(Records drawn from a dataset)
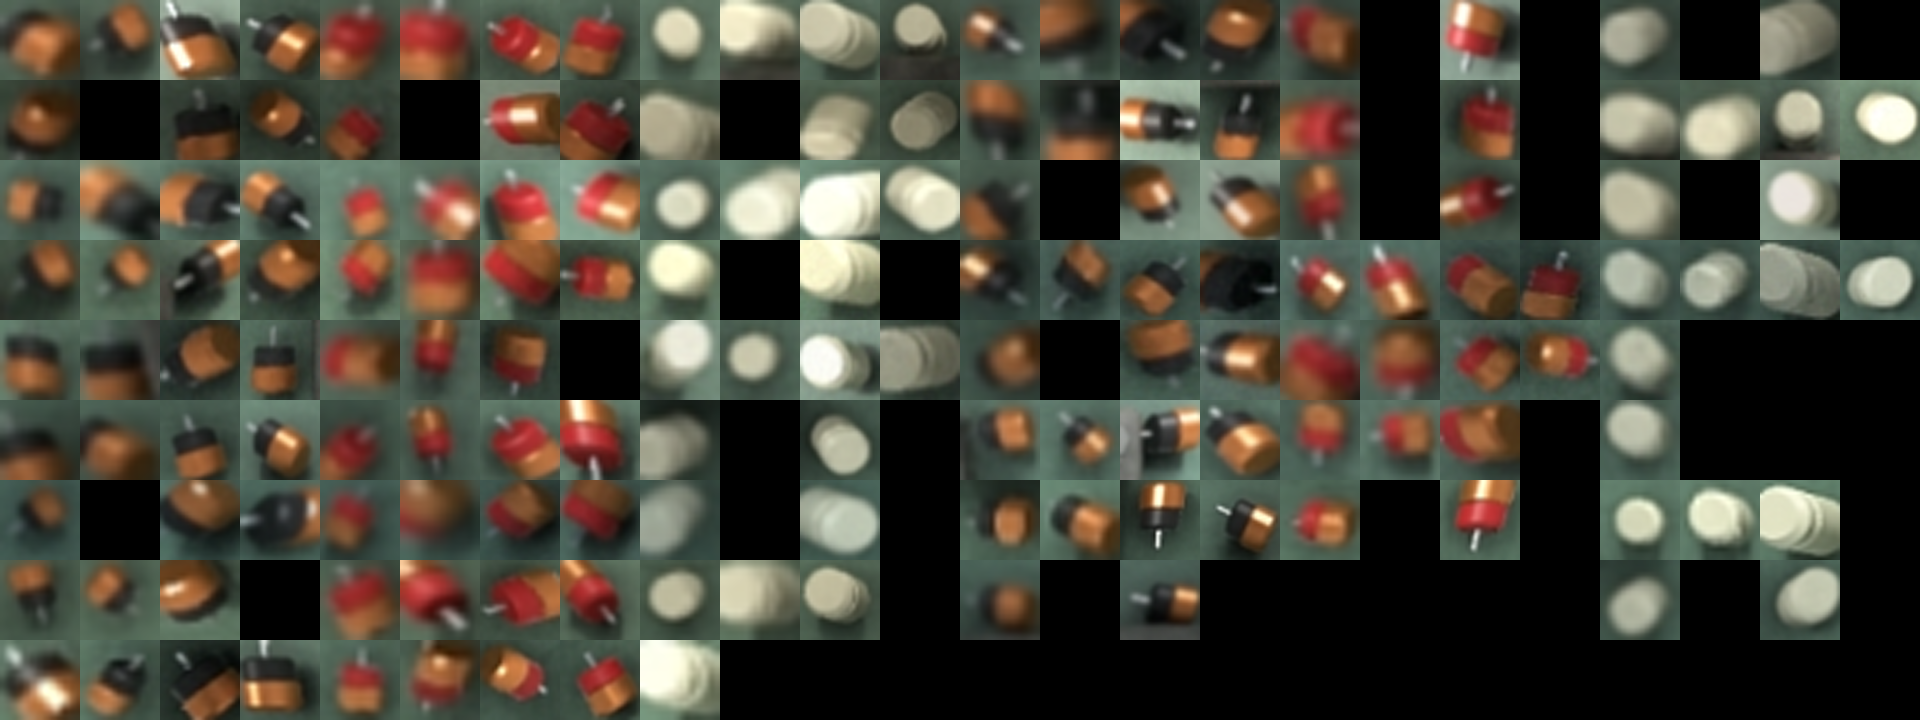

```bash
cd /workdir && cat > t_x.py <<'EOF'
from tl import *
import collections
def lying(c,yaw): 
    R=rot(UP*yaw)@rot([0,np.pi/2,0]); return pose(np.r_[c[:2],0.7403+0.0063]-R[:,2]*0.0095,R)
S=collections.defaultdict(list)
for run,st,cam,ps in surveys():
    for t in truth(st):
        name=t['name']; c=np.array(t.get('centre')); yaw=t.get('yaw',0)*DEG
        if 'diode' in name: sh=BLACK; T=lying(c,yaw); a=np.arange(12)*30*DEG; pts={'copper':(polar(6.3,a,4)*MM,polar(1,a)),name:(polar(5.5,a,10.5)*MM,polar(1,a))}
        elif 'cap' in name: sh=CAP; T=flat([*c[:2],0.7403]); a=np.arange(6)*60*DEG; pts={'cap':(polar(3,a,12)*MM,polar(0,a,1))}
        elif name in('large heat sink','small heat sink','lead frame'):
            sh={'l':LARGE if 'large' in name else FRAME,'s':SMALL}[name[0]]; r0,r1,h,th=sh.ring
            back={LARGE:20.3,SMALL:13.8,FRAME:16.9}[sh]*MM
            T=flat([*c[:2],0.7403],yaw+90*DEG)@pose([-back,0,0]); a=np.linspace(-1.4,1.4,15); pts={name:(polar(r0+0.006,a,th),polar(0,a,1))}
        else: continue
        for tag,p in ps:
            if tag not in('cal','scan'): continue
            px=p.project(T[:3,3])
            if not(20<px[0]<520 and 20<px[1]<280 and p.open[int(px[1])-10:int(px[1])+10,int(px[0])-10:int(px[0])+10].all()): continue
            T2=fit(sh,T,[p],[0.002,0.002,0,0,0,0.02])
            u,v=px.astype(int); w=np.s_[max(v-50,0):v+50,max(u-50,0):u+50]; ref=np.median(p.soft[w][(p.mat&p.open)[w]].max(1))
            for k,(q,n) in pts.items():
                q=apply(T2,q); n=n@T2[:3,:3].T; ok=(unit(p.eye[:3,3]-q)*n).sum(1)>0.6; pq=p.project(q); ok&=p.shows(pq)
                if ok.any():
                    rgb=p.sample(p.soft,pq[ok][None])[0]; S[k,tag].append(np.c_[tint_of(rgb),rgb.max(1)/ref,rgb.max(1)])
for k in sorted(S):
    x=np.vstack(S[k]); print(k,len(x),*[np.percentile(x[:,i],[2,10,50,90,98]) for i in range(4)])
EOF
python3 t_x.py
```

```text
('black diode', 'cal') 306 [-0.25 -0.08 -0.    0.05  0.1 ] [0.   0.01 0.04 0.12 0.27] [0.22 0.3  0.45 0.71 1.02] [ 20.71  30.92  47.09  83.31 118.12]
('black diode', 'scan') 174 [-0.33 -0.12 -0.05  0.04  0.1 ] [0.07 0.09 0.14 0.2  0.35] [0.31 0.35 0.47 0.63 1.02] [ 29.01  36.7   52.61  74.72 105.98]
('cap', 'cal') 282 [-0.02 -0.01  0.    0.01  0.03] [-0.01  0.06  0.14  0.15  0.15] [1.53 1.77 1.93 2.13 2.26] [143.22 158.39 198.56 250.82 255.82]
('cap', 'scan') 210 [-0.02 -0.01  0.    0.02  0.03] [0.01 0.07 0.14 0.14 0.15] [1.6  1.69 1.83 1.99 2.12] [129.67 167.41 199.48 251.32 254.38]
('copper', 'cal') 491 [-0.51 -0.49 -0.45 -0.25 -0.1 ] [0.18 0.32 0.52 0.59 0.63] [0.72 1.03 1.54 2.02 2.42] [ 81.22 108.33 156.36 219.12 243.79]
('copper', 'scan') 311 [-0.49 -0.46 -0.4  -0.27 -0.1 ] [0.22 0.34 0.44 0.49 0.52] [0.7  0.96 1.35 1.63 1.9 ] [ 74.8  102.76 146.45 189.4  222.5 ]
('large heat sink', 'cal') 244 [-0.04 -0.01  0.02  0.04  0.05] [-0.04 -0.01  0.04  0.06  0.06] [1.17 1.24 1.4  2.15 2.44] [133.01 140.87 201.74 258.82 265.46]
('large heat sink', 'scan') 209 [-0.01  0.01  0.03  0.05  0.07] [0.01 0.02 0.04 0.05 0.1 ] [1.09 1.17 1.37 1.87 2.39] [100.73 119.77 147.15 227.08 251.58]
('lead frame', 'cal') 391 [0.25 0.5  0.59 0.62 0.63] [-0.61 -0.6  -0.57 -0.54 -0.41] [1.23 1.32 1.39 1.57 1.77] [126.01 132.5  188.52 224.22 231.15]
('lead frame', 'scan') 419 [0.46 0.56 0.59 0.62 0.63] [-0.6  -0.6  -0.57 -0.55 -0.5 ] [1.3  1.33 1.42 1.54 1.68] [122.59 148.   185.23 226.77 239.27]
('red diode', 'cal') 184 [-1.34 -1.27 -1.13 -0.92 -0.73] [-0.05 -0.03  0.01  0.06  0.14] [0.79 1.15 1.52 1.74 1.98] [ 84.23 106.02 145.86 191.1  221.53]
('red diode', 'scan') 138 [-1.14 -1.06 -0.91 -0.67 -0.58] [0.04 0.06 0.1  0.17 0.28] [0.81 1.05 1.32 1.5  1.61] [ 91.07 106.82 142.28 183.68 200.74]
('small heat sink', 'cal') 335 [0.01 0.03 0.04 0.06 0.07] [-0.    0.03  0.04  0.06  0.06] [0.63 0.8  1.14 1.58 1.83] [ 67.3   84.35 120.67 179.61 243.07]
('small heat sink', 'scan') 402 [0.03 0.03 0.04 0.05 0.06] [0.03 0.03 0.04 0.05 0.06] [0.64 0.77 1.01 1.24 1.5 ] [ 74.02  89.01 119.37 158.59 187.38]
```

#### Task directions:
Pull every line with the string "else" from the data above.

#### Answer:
            sh={'l':LARGE if 'large' in name else FRAME,'s':SMALL}[name[0]]; r0,r1,h,th=sh.ring
        else: continue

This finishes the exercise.